Zum Jahresanfang 2018 ein paar Themen, bunt gemischt:

  • Vor einigen Wochen hatte ich im Vorwort die Sorge geäußert, dass unsere Orgel in Maria Himmelkron bald „keine Töne“ mehr haben könnte. Es wurde darüber nachgedacht, eine Elektroorgel zu kaufen. Hier gibt es inzwischen eine neue Entwicklung. Eine erneute Begutachtung der Orgel durch die Firma Orgelbau Vleugels erbrachte ein wesentlich anderes Ergebnis als das bisherige Gutachten. Die Reparatur der Blasebälge kann deutlich günstiger erfolgen. So hat sich der Verwaltungsrat entschlossen, dies auch baldmöglichst zu beauftragen. Wohl schon Ende Januar kann das geschehen sein und die Orgel bleibt uns erhalten.
  • Immer wieder werde ich nach dem Pfarrheim St. Cäcilia gefragt und oft mit dem leichten Vorwurf: Passiert denn da gar nichts? Doch, es passiert einiges. Klar ist: Das alte Pfarrheim kann nicht erhalten bleiben. Im Zuge alternativer Nutzungsvarianten wurde es noch einmal „auf den Kopf gestellt“. Mit dem Ergebnis: Es ist marode von unten (feuchtes Untergeschoss) und von oben (ein durchlässiges, vielfältig kaputtes und nicht isoliertes Dach). In den nächsten Wochen wird klar werden, ob die Variante neues Pfarrheim mit Wohnungen oder andere Varianten realisiert werden.
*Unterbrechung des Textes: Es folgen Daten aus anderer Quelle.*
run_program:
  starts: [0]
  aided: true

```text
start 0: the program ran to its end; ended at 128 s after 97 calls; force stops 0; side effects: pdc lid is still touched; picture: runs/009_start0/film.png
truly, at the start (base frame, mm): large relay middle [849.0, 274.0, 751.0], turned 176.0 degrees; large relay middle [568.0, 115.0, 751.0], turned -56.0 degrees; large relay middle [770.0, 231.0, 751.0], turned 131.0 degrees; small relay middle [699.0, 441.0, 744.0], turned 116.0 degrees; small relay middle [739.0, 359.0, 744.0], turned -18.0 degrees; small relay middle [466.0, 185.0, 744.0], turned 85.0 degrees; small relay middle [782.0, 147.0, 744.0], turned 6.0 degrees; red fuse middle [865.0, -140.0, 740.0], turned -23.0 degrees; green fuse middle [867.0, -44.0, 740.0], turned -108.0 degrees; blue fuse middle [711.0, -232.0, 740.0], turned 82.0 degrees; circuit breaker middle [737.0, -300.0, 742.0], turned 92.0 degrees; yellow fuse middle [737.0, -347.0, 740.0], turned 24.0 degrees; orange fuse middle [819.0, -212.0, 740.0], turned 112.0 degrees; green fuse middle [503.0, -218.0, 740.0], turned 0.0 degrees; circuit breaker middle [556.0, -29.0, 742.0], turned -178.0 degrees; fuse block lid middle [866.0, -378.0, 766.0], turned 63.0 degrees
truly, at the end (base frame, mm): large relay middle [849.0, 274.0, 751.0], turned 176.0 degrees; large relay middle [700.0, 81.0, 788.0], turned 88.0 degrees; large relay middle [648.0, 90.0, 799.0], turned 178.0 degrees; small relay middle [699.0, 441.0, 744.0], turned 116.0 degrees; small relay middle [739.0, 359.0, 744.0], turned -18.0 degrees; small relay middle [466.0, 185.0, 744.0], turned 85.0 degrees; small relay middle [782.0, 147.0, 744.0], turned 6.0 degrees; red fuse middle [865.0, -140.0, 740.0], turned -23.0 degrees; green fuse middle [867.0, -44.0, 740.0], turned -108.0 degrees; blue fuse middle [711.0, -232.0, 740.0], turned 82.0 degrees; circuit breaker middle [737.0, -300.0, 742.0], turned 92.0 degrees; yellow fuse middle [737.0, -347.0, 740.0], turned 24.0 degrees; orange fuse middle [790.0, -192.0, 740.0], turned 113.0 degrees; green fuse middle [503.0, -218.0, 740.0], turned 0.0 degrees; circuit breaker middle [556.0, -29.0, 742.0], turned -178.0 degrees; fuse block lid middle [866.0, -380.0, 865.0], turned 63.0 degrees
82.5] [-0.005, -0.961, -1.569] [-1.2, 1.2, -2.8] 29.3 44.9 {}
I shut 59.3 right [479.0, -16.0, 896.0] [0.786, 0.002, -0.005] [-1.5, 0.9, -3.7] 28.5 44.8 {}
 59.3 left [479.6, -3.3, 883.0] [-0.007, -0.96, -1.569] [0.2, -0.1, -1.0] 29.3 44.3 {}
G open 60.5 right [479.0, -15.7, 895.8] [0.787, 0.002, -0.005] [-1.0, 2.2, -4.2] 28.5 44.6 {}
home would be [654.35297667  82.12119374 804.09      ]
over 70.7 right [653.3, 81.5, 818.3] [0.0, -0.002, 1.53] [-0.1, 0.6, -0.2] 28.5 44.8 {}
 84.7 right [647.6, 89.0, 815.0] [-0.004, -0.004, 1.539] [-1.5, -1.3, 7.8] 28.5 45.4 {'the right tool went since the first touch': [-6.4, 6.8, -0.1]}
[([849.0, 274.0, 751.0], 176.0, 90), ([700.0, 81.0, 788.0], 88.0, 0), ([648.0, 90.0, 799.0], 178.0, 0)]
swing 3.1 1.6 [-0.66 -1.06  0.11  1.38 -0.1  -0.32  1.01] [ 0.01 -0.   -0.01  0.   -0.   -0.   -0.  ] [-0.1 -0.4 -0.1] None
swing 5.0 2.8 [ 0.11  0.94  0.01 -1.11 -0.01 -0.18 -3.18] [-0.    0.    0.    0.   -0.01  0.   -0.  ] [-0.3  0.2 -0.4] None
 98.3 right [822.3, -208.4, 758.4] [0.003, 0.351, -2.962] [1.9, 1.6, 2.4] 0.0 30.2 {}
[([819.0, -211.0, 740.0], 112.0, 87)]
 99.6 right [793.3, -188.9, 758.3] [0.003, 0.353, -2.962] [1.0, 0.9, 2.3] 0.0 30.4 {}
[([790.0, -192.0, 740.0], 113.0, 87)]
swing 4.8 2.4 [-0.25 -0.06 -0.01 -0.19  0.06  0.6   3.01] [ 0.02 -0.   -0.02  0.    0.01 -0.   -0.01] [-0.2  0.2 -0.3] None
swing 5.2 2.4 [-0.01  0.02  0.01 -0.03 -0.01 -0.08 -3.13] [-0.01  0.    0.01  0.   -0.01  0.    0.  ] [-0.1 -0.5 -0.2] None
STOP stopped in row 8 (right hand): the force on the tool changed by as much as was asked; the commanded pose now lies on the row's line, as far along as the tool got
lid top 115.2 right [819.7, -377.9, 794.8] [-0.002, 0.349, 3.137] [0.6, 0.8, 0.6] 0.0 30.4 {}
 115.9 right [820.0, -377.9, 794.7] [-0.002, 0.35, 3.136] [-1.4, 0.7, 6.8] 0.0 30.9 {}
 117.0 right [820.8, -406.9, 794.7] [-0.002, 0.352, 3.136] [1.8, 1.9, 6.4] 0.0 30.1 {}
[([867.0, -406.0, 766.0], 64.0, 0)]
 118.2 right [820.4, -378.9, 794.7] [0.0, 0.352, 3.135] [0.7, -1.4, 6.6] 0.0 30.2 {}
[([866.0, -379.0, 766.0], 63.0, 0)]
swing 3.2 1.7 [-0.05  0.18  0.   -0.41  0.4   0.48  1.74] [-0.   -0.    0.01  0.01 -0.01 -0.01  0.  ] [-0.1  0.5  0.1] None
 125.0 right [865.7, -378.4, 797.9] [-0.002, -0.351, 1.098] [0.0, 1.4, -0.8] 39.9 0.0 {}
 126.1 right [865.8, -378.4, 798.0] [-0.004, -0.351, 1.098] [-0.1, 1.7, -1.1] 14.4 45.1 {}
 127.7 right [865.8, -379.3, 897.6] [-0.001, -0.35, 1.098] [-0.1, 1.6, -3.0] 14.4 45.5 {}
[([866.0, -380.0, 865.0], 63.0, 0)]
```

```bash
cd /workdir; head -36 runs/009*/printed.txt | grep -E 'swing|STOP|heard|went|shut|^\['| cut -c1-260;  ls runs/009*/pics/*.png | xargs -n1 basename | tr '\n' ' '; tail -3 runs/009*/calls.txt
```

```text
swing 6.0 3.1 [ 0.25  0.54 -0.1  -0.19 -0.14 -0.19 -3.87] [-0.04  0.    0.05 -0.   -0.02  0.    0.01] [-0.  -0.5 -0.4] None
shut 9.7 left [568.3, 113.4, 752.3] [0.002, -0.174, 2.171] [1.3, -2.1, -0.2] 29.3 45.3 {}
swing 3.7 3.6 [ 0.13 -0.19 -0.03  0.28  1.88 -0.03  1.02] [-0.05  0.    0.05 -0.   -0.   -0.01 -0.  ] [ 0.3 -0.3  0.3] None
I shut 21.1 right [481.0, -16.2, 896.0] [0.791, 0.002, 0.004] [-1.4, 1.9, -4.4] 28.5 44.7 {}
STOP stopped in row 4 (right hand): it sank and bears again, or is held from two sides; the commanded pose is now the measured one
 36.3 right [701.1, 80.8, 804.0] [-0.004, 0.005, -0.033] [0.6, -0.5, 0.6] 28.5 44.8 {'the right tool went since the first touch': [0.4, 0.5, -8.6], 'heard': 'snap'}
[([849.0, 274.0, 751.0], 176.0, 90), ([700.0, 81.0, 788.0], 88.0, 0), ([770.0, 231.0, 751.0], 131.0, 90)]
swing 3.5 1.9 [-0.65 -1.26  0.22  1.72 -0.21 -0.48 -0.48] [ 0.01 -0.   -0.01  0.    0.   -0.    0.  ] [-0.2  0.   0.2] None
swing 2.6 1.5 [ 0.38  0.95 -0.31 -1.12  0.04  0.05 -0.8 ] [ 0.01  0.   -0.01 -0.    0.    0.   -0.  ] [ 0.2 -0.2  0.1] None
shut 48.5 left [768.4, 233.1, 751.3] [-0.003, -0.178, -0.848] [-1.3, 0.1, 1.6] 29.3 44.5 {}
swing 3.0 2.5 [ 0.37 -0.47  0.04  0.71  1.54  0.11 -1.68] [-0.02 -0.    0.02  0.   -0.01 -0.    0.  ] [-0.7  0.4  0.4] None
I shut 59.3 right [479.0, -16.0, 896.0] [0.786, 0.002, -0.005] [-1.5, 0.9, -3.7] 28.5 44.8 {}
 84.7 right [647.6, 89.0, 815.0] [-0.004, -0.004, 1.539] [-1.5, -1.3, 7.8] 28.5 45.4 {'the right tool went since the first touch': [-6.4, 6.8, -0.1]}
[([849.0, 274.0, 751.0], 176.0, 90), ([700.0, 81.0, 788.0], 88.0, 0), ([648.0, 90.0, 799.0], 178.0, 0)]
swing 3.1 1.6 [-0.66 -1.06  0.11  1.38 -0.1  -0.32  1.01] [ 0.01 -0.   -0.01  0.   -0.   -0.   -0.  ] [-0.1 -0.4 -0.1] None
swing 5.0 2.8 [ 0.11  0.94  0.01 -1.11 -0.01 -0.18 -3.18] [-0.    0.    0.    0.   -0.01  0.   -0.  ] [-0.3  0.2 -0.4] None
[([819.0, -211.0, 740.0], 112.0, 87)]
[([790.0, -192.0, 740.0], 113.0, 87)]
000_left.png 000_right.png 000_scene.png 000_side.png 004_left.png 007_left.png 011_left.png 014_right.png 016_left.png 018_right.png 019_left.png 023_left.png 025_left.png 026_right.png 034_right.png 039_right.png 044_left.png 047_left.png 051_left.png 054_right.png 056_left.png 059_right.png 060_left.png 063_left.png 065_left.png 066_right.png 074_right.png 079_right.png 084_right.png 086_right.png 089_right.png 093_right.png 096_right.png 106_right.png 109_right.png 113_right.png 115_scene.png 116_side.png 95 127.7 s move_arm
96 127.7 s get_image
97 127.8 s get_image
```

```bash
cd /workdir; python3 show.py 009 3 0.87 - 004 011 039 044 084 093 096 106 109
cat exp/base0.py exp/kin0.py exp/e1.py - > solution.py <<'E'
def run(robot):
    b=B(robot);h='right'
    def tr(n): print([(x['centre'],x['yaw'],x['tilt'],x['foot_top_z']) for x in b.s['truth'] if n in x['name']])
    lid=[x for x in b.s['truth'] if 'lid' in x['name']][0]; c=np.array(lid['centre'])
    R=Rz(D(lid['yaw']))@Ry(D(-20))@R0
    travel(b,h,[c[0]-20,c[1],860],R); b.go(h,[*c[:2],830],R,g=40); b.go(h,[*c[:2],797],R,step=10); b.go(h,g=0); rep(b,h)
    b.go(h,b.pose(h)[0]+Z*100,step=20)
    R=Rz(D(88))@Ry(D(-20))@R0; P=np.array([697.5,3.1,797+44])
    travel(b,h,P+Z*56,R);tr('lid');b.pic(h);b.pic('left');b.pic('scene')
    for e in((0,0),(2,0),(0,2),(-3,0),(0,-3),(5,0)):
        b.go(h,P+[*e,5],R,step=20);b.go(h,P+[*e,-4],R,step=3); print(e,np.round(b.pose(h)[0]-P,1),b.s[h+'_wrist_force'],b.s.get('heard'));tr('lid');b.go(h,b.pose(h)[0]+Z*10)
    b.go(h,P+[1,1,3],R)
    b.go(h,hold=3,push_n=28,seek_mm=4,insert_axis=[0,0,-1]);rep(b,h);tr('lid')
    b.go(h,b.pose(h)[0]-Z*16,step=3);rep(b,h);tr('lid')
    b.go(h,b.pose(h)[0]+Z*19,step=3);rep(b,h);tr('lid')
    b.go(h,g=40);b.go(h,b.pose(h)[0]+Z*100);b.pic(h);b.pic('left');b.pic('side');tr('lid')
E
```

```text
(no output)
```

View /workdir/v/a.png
  • Furore machte in den letzten Wochen Papst Franziskus mit seiner Kritik an der Übersetzung des „Vaterunser“. Vor allem die Bitte: „Und führe uns nicht in Versuchung“. Nun ist „leider“ die Übersetzung ziemlich korrekt und dem griechischen Urtext des Neuen Testamentes entsprechend. Das kann auch ein Papst nicht ändern. Aber inhaltlich hat Franziskus recht. Diese Bitte kann Kopfzerbrechen bereiten: Sollte Gott uns in Versuchung führen? Für mich ist das ein Anlass in den Fastenpredigten dieses Jahres über das „Vaterunser“ zu sprechen, insbesondere auch über die Versuchung-Bitte.
  • Konferenzen sind oft nervig und ineffektiv. In Augsburg fand dieser Tage eine statt, die anders zu sein schien. Es ging um die Mission als zentrales Element der Kirche. Jeder spürt, dass die Gestalt der „alten Kirche“ vergeht. Entweder gehen wir unter mit fliegenden Fahnen oder es gibt einen Neuaufbruch in unserer Kirche. Zusammengefasst kann man all das im „Mission Manifest“ nachlesen.
    Googeln sie das einmal. Kirche – und das heißt jeder(!!!) Christ – muss wieder missionarisch werden. Und alles beginnt damit, dass wir uns selbst „zur Freude des Evangeliums bekehren, um andere zu Jesus führen zu können“.

Soweit das Vermischte - und man merkt: Es bleibt auch im neuen Jahr spannend!